けして口にしてはならないことを、アーサーは口にしてしまった。胸の痛みすら忘れて血の気が引く思いがする。
これこそ、何を言っているのか。
「王子の位をおりる、と?」
「はい」
「――信頼できる補佐をつけて、客人を王子妃にする考えはないのか」
「カスミに王子妃は酷だと、思います。かわいそうです」
陛下はカスミに語りかけた。
「王子妃は大変な立場だが、やる気はないだろうか」
「私……無理と思う」
子供のようにかぶりを振ってカスミが答える。アーサーはカスミでないと嫌。カスミは王子妃は嫌。なら――?
まさかこんな話が通るはずはない。私は私の、この世界の常識に一縷の望みをかけた。発言の許しを得て、アーサーの名を呼ぶ。
「アーサー様。王子の地位は簡単に返上できるものではありません。どうか、お考え直しください」
「――カスミの世界では婚姻は一人とだけだそうだ。愛人を持つのは許されないと聞いたことがあるはずだが」
「え、え」
「それと、仕事を自分で選ぶ権利と自由があるとも聞いた。私には王子位も未来の王位も荷が重い。君も立派すぎて、息が詰まりそうだった」
「アーサー、様」
四阿の二人が脳裏に浮かぶ。婚儀から逃げ出したいとカスミに打ち明けていたアーサーを。それに異論を唱えるでもなく、膝枕をしてアーサーの疲れをほぐしていたカスミを。

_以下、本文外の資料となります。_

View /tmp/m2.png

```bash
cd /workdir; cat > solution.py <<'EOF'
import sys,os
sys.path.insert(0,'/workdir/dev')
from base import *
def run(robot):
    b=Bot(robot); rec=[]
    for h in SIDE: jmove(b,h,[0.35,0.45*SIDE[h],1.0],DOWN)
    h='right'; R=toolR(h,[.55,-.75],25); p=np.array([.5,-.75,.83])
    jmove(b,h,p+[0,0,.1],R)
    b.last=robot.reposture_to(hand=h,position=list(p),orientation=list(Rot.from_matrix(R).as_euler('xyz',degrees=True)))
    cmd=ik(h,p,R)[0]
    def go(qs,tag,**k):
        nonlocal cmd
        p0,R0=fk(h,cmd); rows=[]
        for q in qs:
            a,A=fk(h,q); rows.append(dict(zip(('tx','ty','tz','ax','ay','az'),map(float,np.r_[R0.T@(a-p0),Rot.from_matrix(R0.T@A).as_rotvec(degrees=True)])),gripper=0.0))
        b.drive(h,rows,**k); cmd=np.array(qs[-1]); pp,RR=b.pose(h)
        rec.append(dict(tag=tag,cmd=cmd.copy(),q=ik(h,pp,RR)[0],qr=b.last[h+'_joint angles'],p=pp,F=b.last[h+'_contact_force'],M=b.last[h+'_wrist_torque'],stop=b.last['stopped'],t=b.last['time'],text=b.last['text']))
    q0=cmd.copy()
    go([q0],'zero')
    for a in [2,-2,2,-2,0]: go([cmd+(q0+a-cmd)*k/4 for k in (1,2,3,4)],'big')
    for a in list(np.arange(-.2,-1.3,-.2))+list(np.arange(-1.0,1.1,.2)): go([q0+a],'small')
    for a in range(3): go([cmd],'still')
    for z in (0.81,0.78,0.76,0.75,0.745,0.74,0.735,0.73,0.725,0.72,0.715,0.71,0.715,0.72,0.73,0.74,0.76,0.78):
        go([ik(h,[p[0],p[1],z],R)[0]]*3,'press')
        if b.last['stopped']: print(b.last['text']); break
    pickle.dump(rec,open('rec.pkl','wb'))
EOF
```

対して私はどうなのだろう。王子妃に、未来の王妃になるべく叩き込まれた教育や人との接し方を忘れることなく言動に気をつけていた。全てアーサーに相応しくあるように、したたかさも柔軟さも、強さもずるさも身につけたつもりだ。
それが、息が詰まると。
では私の存在意義は。王子妃になるために生きてきたこれまでは。アーサーを想ってきた年月は。異世界からの娘に未来を奪われた私は。
感情が入り乱れて言葉にできない。
そんな私にアーサーが追い打ちをかけてくれる。
「私は自由になりたい。押しつけられた地位や婚約者ではなく、自分で選び取りたいんだ」
もう、駄目だ。そう考えたのまでは覚えている。
どうやって館に帰り着いたのか覚えていない。高熱にうなされて、いっそ全部が夢ならと愚かしく願っていた。